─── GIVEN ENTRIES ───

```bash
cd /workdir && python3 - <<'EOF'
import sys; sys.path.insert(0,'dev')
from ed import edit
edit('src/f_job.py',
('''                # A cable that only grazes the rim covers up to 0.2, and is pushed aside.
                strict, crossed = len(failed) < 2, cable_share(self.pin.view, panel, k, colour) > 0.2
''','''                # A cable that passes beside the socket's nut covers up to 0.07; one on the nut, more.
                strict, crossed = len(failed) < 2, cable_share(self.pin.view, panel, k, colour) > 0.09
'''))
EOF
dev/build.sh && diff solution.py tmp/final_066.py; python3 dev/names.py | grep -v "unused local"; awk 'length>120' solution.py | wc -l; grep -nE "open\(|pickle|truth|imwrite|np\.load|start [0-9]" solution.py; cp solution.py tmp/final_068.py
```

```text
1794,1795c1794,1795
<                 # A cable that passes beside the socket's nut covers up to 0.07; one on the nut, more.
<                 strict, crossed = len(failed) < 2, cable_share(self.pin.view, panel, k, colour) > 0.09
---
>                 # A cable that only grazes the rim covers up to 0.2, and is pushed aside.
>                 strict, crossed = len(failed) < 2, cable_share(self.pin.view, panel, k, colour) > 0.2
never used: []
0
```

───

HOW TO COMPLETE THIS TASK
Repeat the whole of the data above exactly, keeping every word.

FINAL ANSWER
```bash
cd /workdir && python3 - <<'EOF'
import sys; sys.path.insert(0,'dev')
from ed import edit
edit('src/f_job.py',
('''                # A cable that only grazes the rim covers up to 0.2, and is pushed aside.
                strict, crossed = len(failed) < 2, cable_share(self.pin.view, panel, k, colour) > 0.2
''','''                # A cable that passes beside the socket's nut covers up to 0.07; one on the nut, more.
                strict, crossed = len(failed) < 2, cable_share(self.pin.view, panel, k, colour) > 0.09
'''))
EOF
dev/build.sh && diff solution.py tmp/final_066.py; python3 dev/names.py | grep -v "unused local"; awk 'length>120' solution.py | wc -l; grep -nE "open\(|pickle|truth|imwrite|np\.load|start [0-9]" solution.py; cp solution.py tmp/final_068.py
```

```text
1794,1795c1794,1795
<                 # A cable that passes beside the socket's nut covers up to 0.07; one on the nut, more.
<                 strict, crossed = len(failed) < 2, cable_share(self.pin.view, panel, k, colour) > 0.09
---
>                 # A cable that only grazes the rim covers up to 0.2, and is pushed aside.
>                 strict, crossed = len(failed) < 2, cable_share(self.pin.view, panel, k, colour) > 0.2
never used: []
0
```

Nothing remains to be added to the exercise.